Digital Signal Processing Questions and Answers – Oversampling A/D Converters

This set of Digital Signal Processing Multiple Choice Questions & Answers (MCQs) focuses on “Oversampling A/D Converters”.

1. For a given number of bits, the power of quantization noise is proportional to the variance of the signal to be quantized.
a) True
b) False
View Answer

Answer: a
Explanation: The dynamic range of the signal, which is proportional to its standard deviation σx, should match the range R of the quantizer, it follows that ∆ is proportional to σx. Hence for a given number of bits, the power of the quantization noise is proportional to the variance of the signal to be quantized.

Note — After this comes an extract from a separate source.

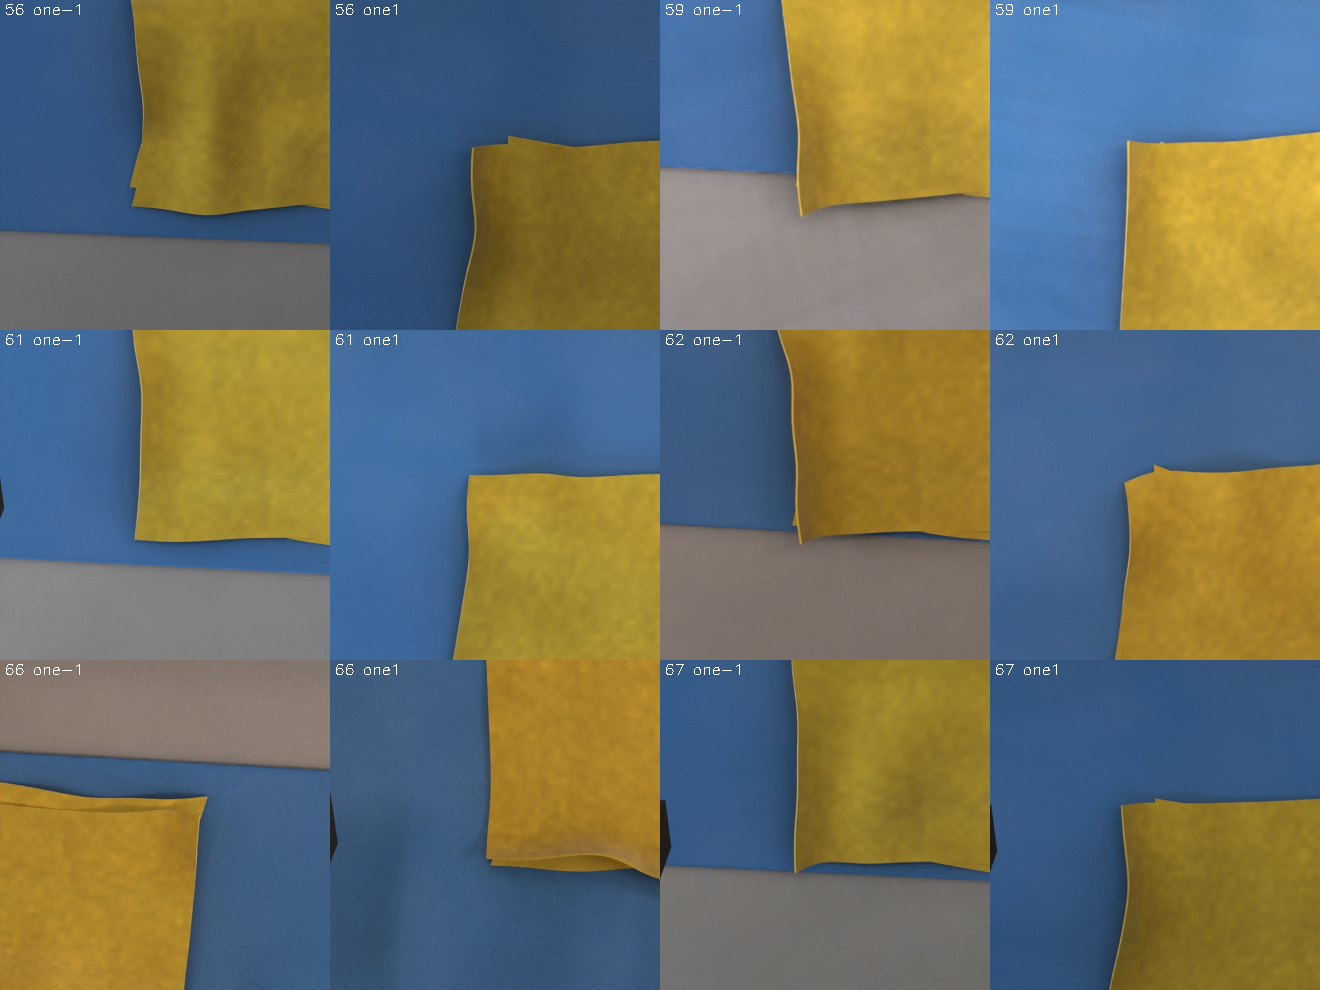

2. What is the variance of the difference between two successive signal samples, d(n) = x(n) – x(n-1)?
a) \(σ_d^2=2σ_x^2 [1+γ_{xx} (1)]\)
b) \(σ_d^2=2σ_x^2 [1-γ_{xx} (1)]\)
c) \(σ_d^2=4σ_x^2 [1-γ_{xx} (1)]\)
d) \(σ_d^2=3σ_x^2 [1-γ_{xx} (1)]\)
View Answer

Answer: b
Explanation: \(σ_d^2=E[d^2 (n)] = E{[x(n)- x(n-1)]^2}\)
= \(E [x^2 (n)]-2E{x(n)x(n-1)}+E[x^2 (n-1)]\)
= \(2σ_x^2 [1+γ_{xx} (1)]\).

3. What is the variance of the difference between two successive signal samples, d(n) = x(n)–ax(n-1)?
a) \(σ_d^2=2σ_x^2 [1-a^2]\)
b) \(σ_d^2=σ_x^2 [1+a^2]\)
c) \(σ_d^2=σ_x^2 [1-a^2]\)
d) \(σ_d^2=2σ_x^2 [1+a^2]\)
View Answer

Answer: c
Explanation: An even better approach is to quantize the difference, d(n) = x(n)–ax(n-1), w here a is a parameter selected to minimize the variance in d(n). Therefore \(σ_d^2=σ_x^2 [1-a^2]\) .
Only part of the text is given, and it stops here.